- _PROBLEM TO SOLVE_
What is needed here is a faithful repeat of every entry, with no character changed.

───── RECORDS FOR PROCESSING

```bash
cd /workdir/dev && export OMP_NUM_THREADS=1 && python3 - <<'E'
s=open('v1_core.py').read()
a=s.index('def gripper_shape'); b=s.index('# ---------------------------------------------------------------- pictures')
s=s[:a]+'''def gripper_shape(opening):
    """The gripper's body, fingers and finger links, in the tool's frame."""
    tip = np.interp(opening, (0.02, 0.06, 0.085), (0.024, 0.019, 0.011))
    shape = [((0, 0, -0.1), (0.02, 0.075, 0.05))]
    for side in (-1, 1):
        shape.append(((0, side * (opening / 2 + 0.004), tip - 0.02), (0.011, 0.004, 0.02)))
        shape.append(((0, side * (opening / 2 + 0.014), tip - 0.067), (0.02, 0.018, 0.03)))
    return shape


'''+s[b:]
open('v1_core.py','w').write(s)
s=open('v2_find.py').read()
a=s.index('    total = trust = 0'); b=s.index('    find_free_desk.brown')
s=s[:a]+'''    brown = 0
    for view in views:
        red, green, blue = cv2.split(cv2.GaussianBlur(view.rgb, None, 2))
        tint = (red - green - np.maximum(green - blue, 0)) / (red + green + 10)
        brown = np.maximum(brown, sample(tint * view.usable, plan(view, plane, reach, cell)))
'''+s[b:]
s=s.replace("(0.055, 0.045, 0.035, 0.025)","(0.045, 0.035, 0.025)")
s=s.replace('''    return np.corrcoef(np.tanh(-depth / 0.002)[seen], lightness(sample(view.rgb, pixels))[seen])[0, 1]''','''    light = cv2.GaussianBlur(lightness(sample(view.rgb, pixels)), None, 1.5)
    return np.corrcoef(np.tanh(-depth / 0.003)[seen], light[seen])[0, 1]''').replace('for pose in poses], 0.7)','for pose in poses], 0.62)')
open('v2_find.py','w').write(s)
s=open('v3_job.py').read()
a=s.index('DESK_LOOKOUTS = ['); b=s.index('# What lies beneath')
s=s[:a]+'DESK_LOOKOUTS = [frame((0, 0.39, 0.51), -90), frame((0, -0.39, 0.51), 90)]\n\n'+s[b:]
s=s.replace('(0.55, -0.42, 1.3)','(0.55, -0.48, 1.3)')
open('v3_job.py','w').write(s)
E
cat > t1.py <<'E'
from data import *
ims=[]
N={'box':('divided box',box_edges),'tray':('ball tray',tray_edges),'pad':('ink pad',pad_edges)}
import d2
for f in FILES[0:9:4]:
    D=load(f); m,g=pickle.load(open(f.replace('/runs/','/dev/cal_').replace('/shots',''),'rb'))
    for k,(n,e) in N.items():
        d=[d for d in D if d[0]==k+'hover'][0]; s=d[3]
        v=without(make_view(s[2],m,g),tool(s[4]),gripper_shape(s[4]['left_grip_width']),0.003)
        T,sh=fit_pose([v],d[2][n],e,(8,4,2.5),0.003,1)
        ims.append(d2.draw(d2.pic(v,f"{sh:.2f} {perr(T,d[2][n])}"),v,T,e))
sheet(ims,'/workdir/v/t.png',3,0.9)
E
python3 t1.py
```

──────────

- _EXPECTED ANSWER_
```bash
cd /workdir/dev && export OMP_NUM_THREADS=1 && python3 - <<'E'
s=open('v1_core.py').read()
a=s.index('def gripper_shape'); b=s.index('# ---------------------------------------------------------------- pictures')
s=s[:a]+'''def gripper_shape(opening):
    """The gripper's body, fingers and finger links, in the tool's frame."""
    tip = np.interp(opening, (0.02, 0.06, 0.085), (0.024, 0.019, 0.011))
    shape = [((0, 0, -0.1), (0.02, 0.075, 0.05))]
    for side in (-1, 1):
        shape.append(((0, side * (opening / 2 + 0.004), tip - 0.02), (0.011, 0.004, 0.02)))
        shape.append(((0, side * (opening / 2 + 0.014), tip - 0.067), (0.02, 0.018, 0.03)))
    return shape


'''+s[b:]
open('v1_core.py','w').write(s)
s=open('v2_find.py').read()
a=s.index('    total = trust = 0'); b=s.index('    find_free_desk.brown')
s=s[:a]+'''    brown = 0
    for view in views:
        red, green, blue = cv2.split(cv2.GaussianBlur(view.rgb, None, 2))
        tint = (red - green - np.maximum(green - blue, 0)) / (red + green + 10)
        brown = np.maximum(brown, sample(tint * view.usable, plan(view, plane, reach, cell)))
'''+s[b:]
s=s.replace("(0.055, 0.045, 0.035, 0.025)","(0.045, 0.035, 0.025)")
s=s.replace('''    return np.corrcoef(np.tanh(-depth / 0.002)[seen], lightness(sample(view.rgb, pixels))[seen])[0, 1]''','''    light = cv2.GaussianBlur(lightness(sample(view.rgb, pixels)), None, 1.5)
    return np.corrcoef(np.tanh(-depth / 0.003)[seen], light[seen])[0, 1]''').replace('for pose in poses], 0.7)','for pose in poses], 0.62)')
open('v2_find.py','w').write(s)
s=open('v3_job.py').read()
a=s.index('DESK_LOOKOUTS = ['); b=s.index('# What lies beneath')
s=s[:a]+'DESK_LOOKOUTS = [frame((0, 0.39, 0.51), -90), frame((0, -0.39, 0.51), 90)]\n\n'+s[b:]
s=s.replace('(0.55, -0.42, 1.3)','(0.55, -0.48, 1.3)')
open('v3_job.py','w').write(s)
E
cat > t1.py <<'E'
from data import *
ims=[]
N={'box':('divided box',box_edges),'tray':('ball tray',tray_edges),'pad':('ink pad',pad_edges)}
import d2
for f in FILES[0:9:4]:
    D=load(f); m,g=pickle.load(open(f.replace('/runs/','/dev/cal_').replace('/shots',''),'rb'))
    for k,(n,e) in N.items():
        d=[d for d in D if d[0]==k+'hover'][0]; s=d[3]
        v=without(make_view(s[2],m,g),tool(s[4]),gripper_shape(s[4]['left_grip_width']),0.003)
        T,sh=fit_pose([v],d[2][n],e,(8,4,2.5),0.003,1)
        ims.append(d2.draw(d2.pic(v,f"{sh:.2f} {perr(T,d[2][n])}"),v,T,e))
sheet(ims,'/workdir/v/t.png',3,0.9)
E
python3 t1.py
```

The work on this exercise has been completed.